1990 - U.S. Vice President Dan Quayle was enshrined in the Little League Museum's Hall of Excellence.

1992 - Germany's primary political parties agreed to tighten postwar asylum laws.

1992 - In India, thousands of Hindu extremists destroyed a mosque. The following two months of Hindu-Muslim rioting resulted in at least 2,000 people being killed.

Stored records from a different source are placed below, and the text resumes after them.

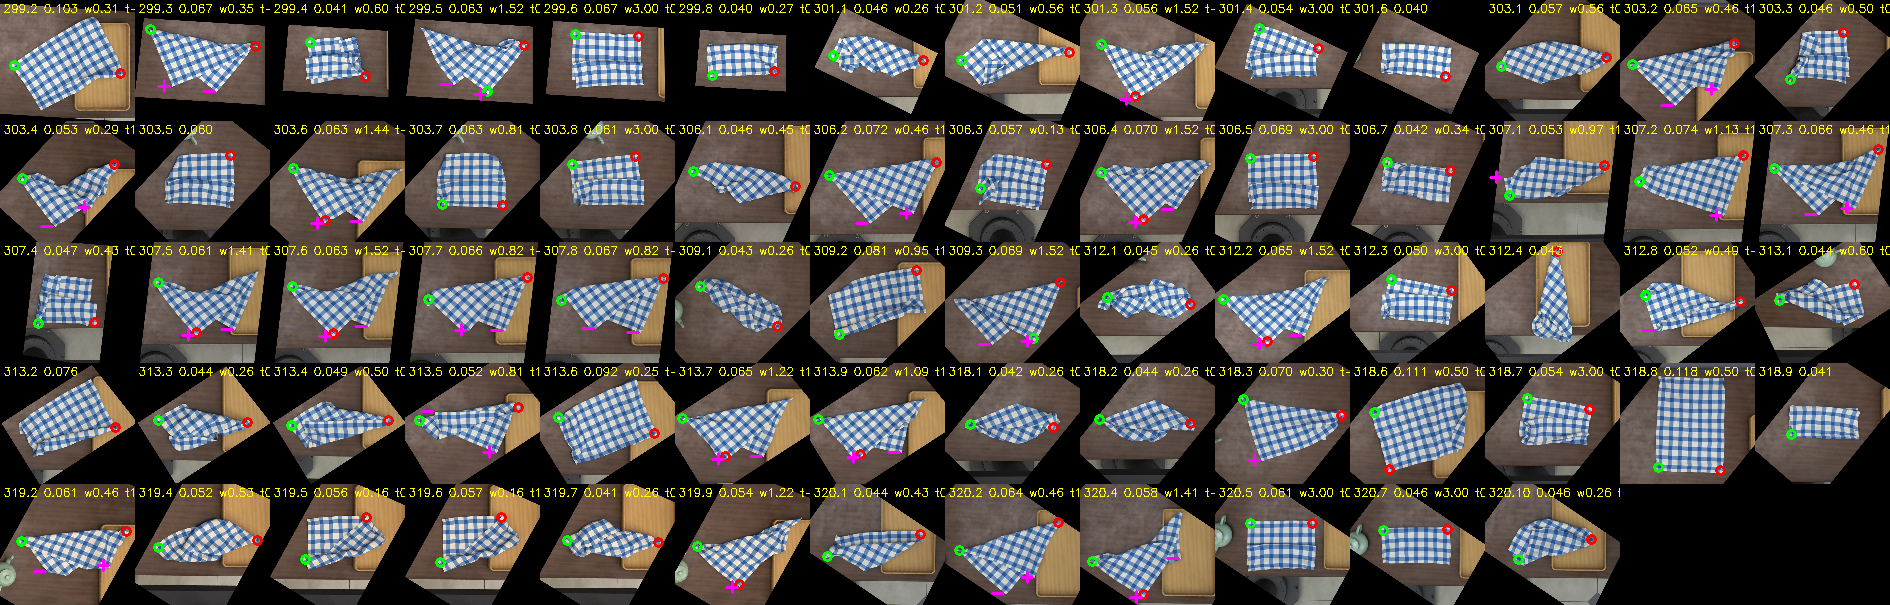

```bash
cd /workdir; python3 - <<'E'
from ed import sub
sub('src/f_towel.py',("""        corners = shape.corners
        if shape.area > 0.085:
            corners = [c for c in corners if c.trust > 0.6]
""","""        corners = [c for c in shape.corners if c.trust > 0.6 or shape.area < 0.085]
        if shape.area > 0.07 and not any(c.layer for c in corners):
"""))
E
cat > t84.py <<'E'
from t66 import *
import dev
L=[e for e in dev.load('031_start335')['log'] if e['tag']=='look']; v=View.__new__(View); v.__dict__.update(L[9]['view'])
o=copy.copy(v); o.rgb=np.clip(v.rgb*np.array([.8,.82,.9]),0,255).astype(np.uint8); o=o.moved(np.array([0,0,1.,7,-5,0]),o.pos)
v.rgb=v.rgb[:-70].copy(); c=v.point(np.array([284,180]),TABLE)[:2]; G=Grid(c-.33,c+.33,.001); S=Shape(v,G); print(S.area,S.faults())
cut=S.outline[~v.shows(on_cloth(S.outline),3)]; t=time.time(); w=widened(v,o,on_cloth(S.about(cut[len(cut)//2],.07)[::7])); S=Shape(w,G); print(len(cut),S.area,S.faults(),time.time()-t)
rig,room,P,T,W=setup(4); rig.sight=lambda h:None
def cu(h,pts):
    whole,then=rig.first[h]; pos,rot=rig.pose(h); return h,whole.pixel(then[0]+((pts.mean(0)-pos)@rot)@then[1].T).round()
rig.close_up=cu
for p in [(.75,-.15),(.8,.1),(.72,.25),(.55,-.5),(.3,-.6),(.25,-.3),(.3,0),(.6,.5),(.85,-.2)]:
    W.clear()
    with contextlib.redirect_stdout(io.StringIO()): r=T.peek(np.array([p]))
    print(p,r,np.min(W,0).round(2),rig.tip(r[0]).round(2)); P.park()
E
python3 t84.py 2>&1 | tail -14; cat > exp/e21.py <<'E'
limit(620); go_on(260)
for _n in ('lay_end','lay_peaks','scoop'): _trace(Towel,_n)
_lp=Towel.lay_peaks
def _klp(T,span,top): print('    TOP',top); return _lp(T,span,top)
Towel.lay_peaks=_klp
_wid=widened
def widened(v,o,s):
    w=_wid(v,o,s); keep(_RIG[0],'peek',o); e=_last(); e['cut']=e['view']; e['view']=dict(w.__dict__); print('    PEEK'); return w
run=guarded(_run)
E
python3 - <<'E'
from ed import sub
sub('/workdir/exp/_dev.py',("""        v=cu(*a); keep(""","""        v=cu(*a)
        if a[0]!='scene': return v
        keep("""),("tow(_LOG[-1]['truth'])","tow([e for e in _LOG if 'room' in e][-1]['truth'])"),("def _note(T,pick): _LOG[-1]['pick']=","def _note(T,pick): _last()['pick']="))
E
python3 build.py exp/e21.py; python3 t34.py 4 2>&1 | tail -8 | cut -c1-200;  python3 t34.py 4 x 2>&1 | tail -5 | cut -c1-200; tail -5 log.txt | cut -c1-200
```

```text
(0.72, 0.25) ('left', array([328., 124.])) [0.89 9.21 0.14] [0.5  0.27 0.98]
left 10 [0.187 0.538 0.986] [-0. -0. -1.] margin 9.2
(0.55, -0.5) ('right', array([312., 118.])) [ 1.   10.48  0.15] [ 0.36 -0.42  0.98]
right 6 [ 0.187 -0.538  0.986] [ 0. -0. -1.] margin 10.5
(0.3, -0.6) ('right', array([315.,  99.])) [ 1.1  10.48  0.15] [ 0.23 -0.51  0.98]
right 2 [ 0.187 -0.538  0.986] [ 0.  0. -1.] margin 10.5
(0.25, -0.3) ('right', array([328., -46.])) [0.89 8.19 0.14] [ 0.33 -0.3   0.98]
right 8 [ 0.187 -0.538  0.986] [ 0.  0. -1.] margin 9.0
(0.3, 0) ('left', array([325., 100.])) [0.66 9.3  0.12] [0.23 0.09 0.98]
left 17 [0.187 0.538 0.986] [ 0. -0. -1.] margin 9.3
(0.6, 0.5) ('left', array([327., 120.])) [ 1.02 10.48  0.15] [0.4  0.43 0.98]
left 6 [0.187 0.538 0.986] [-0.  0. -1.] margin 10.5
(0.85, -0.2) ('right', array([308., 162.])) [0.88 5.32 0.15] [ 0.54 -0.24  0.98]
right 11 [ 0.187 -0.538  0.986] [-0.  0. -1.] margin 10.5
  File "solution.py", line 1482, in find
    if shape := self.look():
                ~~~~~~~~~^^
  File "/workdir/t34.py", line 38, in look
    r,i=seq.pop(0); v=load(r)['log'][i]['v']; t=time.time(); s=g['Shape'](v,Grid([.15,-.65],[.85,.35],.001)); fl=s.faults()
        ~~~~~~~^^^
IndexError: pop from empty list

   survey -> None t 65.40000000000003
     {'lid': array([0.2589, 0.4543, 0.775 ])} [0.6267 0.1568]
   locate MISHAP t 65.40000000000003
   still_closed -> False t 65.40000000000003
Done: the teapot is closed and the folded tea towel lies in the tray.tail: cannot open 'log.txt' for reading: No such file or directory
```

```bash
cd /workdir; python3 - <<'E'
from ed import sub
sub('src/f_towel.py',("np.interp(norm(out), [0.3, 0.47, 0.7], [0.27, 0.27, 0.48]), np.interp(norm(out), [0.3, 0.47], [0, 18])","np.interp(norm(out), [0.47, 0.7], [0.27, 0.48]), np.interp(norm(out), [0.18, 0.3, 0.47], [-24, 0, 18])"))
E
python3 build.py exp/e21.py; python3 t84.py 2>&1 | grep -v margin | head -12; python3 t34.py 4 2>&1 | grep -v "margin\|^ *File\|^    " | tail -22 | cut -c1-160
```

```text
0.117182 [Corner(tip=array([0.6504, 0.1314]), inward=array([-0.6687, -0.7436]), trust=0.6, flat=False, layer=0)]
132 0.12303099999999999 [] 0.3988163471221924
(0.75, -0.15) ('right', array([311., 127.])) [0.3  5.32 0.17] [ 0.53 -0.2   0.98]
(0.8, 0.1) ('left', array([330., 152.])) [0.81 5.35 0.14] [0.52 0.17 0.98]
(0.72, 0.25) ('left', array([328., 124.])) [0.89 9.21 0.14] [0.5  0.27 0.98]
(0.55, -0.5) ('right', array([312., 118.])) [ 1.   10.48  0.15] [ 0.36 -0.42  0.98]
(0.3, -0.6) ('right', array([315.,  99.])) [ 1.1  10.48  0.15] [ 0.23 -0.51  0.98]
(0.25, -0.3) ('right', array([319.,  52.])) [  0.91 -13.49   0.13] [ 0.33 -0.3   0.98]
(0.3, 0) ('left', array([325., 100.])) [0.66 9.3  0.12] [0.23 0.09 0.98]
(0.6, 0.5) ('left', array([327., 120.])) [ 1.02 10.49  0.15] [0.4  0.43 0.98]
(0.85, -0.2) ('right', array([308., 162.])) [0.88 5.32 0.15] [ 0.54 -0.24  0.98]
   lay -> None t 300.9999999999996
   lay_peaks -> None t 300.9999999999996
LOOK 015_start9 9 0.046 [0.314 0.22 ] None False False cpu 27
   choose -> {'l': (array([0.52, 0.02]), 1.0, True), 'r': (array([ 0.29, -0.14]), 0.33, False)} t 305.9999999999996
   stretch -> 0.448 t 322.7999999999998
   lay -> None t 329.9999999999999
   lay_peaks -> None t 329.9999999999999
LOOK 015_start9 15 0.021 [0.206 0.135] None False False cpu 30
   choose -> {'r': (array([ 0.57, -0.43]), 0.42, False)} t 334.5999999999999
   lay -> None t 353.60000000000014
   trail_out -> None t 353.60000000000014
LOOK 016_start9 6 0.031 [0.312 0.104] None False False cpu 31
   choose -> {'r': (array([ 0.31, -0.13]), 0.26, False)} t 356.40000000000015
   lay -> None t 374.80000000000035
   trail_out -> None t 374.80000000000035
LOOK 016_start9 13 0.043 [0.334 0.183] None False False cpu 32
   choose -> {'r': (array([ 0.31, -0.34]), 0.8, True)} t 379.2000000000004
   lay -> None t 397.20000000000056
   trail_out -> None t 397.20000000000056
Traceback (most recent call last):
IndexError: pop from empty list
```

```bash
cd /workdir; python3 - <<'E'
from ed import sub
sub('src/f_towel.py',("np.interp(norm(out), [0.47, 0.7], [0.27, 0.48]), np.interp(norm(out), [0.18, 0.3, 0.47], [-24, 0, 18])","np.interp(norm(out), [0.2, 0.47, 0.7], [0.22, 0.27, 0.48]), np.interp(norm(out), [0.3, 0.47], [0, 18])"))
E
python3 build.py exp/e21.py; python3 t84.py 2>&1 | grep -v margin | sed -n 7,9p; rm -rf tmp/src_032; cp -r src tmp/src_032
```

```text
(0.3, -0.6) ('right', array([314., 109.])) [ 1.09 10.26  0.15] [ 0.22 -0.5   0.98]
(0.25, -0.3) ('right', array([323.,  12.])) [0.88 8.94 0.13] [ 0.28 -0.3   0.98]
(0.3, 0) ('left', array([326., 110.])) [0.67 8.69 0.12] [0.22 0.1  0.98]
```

1993 - Former priest James R. Porter was sentenced to 18 to 20 years in prison. Porter had admitted molesting 28 children in the 1960s.

1994 - Orange County, CA, filed for bankruptcy protection due to investment losses of about $2 billion. The county is one of the richest in the U.S. and became to largest municipality to file for bankruptcy.

1997 - A Russian Antonov 124 military transport crashed into a residential area in Irkutsk, Russia, shortly after takeoff. 70 people were killed.

1998 - In Venezuela, former Lieutenant Colonel Hugo Chavez was elected president. He had staged a bloody coup attempt against the government six years earlier.

1998 - Astronauts aboard the space shuttle Endeavour connected the first two building blocks of the international space station in the shuttle cargo bay.

2002 - Winona Ryder was sentenced to 36 months of probation and 480 hours of community service stemming from her conviction for shoplifting from Saks Fifth Avenue. She was also ordered to pay $10,000 in fines and restitution.

2002 - Officials released the detailed plans for a $4.7 million memorial commemorating Princess Diana. The large oval fountain was planned to be constructed in London's Hyde Park.